4.5. Establishing Sustainable Development as the Central Organising Principle of Governance

Finally, an Act could establish sustainable development as the central organising principle of governance in the UK or one of the devolved administrations. In Jonathon Porritt’s final blog as Chairman of the SDC he notes: The ‘mainstreaming’ imperative that drives all our work (‘to make sustainable development the central organising principle of everything Government does’) may not as yet have got as far as we would have liked, but it has got a lot further than many may once have thought possible [116]. Jackson concludes that ‘The idea of an economy whose task is to provide capabilities for flourishing within ecological limits offers the most credible vision to put in its place. But this can only happen through changes that support social behaviours and reduce the structural incentives to unproductive status competition’ [117].
Such legislation would cause a massive cultural shift for governance in the UK, encouraging and driving sustainable development forward, rewarding compliance, penalising non-compliance. The legislation would also need to include an explicit statement of purpose. The most forceful example is that used in the Quebec statute; ‘the object of this Act is to establish a new management framework within the Administration to ensure that powers and responsibilities are exercised in the pursuit of sustainable development’ [118]. The aim in Manitoba is less forceful—to ‘create a framework through which sustainable development will be implemented in the provincial public sector and promoted in private industry and in society generally’ [119]. An even weaker declaration is in the Canadian Federal Act: ‘the Government... acknowledges the need to integrate…the making of all decisions of government’ [120]. This declaration is clearly insufficient to make any impact. A provision based on the commitment in new Welsh strategy would work very well as a legal declaration: ‘sustainable development (the process that leads to [the UK, Wales, Scotland, Northern Ireland] becoming a sustainable nation) will be the central organising principle of Government, and we will encourage and enable others to embrace sustainable development as their central organising principle and a general duty imposed on all public bodies’ [45].

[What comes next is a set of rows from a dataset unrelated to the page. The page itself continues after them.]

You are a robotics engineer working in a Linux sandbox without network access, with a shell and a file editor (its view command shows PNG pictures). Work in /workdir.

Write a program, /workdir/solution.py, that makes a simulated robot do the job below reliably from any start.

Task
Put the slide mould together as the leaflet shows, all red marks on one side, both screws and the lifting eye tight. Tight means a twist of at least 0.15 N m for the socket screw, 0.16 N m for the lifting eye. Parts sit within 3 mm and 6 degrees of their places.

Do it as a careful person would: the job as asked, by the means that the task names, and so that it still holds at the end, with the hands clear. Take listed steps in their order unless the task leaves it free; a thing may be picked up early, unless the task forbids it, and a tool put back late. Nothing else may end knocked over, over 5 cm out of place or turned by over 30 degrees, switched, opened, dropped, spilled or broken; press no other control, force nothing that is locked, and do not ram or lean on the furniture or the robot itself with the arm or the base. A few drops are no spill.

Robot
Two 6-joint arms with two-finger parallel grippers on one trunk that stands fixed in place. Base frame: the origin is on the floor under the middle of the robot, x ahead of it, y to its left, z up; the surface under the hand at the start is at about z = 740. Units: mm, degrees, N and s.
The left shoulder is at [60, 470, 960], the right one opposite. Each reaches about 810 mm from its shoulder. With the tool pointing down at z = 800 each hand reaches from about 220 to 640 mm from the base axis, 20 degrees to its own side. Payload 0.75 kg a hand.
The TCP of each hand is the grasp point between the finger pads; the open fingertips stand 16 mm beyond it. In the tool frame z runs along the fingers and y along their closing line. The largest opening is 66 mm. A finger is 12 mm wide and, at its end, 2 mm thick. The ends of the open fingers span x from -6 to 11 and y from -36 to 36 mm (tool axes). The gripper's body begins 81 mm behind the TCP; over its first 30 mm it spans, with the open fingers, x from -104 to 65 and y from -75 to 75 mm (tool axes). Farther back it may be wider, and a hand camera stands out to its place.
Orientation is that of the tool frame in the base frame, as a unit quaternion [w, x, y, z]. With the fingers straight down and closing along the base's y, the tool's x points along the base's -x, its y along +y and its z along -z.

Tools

If a statute is going make such a commitment to sustainable development then some argue that it should be accompanied by a definition of sustainable development. All three of the Canadian administrations in their Sustainable Development Acts have chosen to define sustainable development using the Brundtland definition—‘development that meets the needs of the present without compromising the ability of future generations to meet their own needs’ [121,122,123] and, where considered necessary, adding to it. There are strong arguments in favour of providing some definition of sustainable development. First, without a clear definition, the imprecise nature of sustainable development introduces a lack of consistency, both internally within a regime or public body and externally between regimes or public bodies. Second, there may be a lack of continuity in the meaning of the term over time. This may result in confusion as to meaning and expectations, both for those implementing the legislation and those subject to it. Finally, imprecision may give the executive (a public body) too much discretion while needlessly taking power away from the judiciary and the legislature [8]. That said, as noted earlier using the Brundtland definition does little to alleviate these concerns since it can be interpreted an endless number of ways.
These arguments have all been raised in the UK relating to the specific provisions for public bodies in various acts [8]. While the number of UK statutes that refer to sustainable development is on the increase, to date the UK has resisted defining sustainable development in its legislation. Experience with such terms as ‘planning’ and, increasingly ‘sustainable development’ itself, has shown that it is better that the legislation allow the precise meaning and interpretation to evolve over time and be contextualised to suit a wide range of circumstances [124]. The non-binding nature of guidance is attractive to policy makers as it allows them to take greater risks and introduce more ambitious approaches than they would attempt with legislation. This approach has proven very effective in the UK and there is no reason why it should not continue to be. So, for instance, any definition or interpretation set out in legislation produced in 1994 on sustainable development would be out of step with more ecologically focused interpretation of sustainable development in the UK shared Framework [121]. Adding a statutory obligation to produce a strategy that offers such guidance will provide some continuity and consistency for the definition, while establishing where the relevant interpretation is to be found (in the strategy).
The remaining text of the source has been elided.